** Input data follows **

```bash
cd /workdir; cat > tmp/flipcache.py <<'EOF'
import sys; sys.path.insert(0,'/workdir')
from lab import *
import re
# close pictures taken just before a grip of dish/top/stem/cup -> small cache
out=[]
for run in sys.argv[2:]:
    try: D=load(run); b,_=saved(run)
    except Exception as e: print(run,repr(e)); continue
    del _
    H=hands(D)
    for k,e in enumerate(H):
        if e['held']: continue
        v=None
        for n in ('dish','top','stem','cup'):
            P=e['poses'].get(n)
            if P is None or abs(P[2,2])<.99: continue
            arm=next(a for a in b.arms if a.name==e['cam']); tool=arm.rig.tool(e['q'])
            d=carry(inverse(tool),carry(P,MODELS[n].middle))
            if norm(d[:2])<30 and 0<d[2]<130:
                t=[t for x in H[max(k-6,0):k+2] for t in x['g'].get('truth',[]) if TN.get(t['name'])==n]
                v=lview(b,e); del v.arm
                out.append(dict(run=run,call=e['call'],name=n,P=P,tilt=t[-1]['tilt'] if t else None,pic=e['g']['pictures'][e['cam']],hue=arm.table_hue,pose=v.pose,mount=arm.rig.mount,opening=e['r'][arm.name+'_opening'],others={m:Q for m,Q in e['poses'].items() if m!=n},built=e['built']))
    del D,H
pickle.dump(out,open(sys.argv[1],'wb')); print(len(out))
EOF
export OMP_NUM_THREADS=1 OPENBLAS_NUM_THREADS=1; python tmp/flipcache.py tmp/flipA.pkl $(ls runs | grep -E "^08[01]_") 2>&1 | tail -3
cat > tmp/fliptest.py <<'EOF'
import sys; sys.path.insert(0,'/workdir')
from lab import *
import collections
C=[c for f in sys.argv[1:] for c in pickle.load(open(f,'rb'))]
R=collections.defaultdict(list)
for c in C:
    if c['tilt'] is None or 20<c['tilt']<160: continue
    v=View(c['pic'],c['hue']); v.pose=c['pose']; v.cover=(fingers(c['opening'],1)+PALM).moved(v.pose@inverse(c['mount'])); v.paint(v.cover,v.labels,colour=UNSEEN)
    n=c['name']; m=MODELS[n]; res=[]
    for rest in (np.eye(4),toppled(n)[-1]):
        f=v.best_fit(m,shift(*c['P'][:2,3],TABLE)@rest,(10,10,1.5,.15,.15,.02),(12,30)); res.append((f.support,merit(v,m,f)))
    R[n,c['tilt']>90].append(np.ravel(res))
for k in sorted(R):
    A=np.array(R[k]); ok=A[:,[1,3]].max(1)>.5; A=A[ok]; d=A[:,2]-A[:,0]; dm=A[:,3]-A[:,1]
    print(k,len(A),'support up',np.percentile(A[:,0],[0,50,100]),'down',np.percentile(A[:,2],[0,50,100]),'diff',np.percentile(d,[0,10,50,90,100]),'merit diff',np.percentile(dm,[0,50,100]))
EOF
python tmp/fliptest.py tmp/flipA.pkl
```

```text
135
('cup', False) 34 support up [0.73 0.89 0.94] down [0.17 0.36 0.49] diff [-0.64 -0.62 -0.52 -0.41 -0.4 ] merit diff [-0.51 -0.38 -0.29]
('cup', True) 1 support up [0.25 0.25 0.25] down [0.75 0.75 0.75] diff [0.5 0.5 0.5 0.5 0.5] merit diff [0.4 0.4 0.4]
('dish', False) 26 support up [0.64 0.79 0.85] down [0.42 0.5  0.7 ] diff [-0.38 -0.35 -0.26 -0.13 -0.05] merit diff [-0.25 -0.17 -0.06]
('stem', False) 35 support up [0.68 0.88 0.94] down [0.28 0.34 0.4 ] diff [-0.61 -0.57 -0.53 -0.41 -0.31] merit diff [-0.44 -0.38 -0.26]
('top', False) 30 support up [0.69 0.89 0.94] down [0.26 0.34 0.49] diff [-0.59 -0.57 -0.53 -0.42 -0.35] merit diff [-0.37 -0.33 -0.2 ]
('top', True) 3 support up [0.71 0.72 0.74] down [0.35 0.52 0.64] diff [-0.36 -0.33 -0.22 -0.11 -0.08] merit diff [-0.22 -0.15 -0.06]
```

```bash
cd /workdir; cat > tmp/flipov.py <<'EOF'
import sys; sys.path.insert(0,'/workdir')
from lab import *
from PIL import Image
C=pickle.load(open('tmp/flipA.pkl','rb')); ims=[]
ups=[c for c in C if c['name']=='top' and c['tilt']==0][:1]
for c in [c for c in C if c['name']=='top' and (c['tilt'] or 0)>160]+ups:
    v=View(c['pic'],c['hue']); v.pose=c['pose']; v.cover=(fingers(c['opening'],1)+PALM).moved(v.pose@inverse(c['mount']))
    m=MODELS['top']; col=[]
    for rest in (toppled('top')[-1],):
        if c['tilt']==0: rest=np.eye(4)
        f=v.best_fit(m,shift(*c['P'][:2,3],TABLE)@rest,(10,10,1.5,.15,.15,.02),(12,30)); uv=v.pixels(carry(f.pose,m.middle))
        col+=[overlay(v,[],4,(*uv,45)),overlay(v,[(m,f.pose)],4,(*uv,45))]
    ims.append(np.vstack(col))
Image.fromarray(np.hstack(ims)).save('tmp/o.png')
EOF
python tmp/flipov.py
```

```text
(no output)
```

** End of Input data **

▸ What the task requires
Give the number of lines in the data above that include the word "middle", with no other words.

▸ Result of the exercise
2